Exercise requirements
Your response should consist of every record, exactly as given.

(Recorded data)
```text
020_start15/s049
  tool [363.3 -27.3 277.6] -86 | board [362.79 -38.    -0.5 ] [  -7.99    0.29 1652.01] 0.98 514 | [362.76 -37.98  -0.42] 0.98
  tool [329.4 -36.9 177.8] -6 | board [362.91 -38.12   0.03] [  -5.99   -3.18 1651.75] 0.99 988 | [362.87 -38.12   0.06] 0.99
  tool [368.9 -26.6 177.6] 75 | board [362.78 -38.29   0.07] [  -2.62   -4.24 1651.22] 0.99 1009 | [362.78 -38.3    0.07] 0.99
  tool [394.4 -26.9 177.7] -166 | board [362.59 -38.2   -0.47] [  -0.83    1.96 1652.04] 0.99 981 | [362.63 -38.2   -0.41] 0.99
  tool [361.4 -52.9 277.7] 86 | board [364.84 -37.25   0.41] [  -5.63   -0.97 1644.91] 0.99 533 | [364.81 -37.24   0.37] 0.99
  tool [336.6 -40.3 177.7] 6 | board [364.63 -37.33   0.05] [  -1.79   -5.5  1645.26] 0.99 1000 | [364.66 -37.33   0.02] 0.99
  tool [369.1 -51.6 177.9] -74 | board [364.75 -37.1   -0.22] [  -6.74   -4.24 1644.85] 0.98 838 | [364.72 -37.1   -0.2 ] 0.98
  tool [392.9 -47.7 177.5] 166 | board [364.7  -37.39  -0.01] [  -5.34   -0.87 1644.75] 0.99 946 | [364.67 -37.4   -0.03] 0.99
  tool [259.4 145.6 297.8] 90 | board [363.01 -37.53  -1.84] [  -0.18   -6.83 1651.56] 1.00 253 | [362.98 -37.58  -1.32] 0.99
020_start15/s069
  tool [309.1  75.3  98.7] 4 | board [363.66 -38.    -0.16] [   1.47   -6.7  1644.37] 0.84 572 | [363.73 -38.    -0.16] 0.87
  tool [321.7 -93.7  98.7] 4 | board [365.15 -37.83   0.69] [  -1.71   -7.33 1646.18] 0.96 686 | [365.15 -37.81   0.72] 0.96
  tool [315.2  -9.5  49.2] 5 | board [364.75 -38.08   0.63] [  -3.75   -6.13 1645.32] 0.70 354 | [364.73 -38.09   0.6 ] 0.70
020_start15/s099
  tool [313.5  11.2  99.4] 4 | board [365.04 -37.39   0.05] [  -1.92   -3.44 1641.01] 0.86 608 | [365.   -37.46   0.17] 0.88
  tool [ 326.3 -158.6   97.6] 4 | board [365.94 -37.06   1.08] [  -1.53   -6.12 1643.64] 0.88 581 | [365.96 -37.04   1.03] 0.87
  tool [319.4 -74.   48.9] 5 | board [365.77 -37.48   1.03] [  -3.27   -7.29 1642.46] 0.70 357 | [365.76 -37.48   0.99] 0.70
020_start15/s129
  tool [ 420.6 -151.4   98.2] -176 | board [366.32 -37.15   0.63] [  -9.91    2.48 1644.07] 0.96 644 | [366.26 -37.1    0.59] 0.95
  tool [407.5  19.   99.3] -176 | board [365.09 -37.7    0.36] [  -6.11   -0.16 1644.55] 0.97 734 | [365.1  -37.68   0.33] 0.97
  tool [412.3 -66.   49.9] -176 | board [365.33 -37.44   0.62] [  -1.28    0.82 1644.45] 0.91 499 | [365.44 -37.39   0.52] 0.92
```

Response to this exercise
```text
020_start15/s049
  tool [363.3 -27.3 277.6] -86 | board [362.79 -38.    -0.5 ] [  -7.99    0.29 1652.01] 0.98 514 | [362.76 -37.98  -0.42] 0.98
  tool [329.4 -36.9 177.8] -6 | board [362.91 -38.12   0.03] [  -5.99   -3.18 1651.75] 0.99 988 | [362.87 -38.12   0.06] 0.99
  tool [368.9 -26.6 177.6] 75 | board [362.78 -38.29   0.07] [  -2.62   -4.24 1651.22] 0.99 1009 | [362.78 -38.3    0.07] 0.99
  tool [394.4 -26.9 177.7] -166 | board [362.59 -38.2   -0.47] [  -0.83    1.96 1652.04] 0.99 981 | [362.63 -38.2   -0.41] 0.99
  tool [361.4 -52.9 277.7] 86 | board [364.84 -37.25   0.41] [  -5.63   -0.97 1644.91] 0.99 533 | [364.81 -37.24   0.37] 0.99
  tool [336.6 -40.3 177.7] 6 | board [364.63 -37.33   0.05] [  -1.79   -5.5  1645.26] 0.99 1000 | [364.66 -37.33   0.02] 0.99
  tool [369.1 -51.6 177.9] -74 | board [364.75 -37.1   -0.22] [  -6.74   -4.24 1644.85] 0.98 838 | [364.72 -37.1   -0.2 ] 0.98
  tool [392.9 -47.7 177.5] 166 | board [364.7  -37.39  -0.01] [  -5.34   -0.87 1644.75] 0.99 946 | [364.67 -37.4   -0.03] 0.99
  tool [259.4 145.6 297.8] 90 | board [363.01 -37.53  -1.84] [  -0.18   -6.83 1651.56] 1.00 253 | [362.98 -37.58  -1.32] 0.99
020_start15/s069
  tool [309.1  75.3  98.7] 4 | board [363.66 -38.    -0.16] [   1.47   -6.7  1644.37] 0.84 572 | [363.73 -38.    -0.16] 0.87
  tool [321.7 -93.7  98.7] 4 | board [365.15 -37.83   0.69] [  -1.71   -7.33 1646.18] 0.96 686 | [365.15 -37.81   0.72] 0.96
  tool [315.2  -9.5  49.2] 5 | board [364.75 -38.08   0.63] [  -3.75   -6.13 1645.32] 0.70 354 | [364.73 -38.09   0.6 ] 0.70
020_start15/s099
  tool [313.5  11.2  99.4] 4 | board [365.04 -37.39   0.05] [  -1.92   -3.44 1641.01] 0.86 608 | [365.   -37.46   0.17] 0.88
  tool [ 326.3 -158.6   97.6] 4 | board [365.94 -37.06   1.08] [  -1.53   -6.12 1643.64] 0.88 581 | [365.96 -37.04   1.03] 0.87
  tool [319.4 -74.   48.9] 5 | board [365.77 -37.48   1.03] [  -3.27   -7.29 1642.46] 0.70 357 | [365.76 -37.48   0.99] 0.70
020_start15/s129
  tool [ 420.6 -151.4   98.2] -176 | board [366.32 -37.15   0.63] [  -9.91    2.48 1644.07] 0.96 644 | [366.26 -37.1    0.59] 0.95
  tool [407.5  19.   99.3] -176 | board [365.09 -37.7    0.36] [  -6.11   -0.16 1644.55] 0.97 734 | [365.1  -37.68   0.33] 0.97
  tool [412.3 -66.   49.9] -176 | board [365.33 -37.44   0.62] [  -1.28    0.82 1644.45] 0.91 499 | [365.44 -37.39   0.52] 0.92
```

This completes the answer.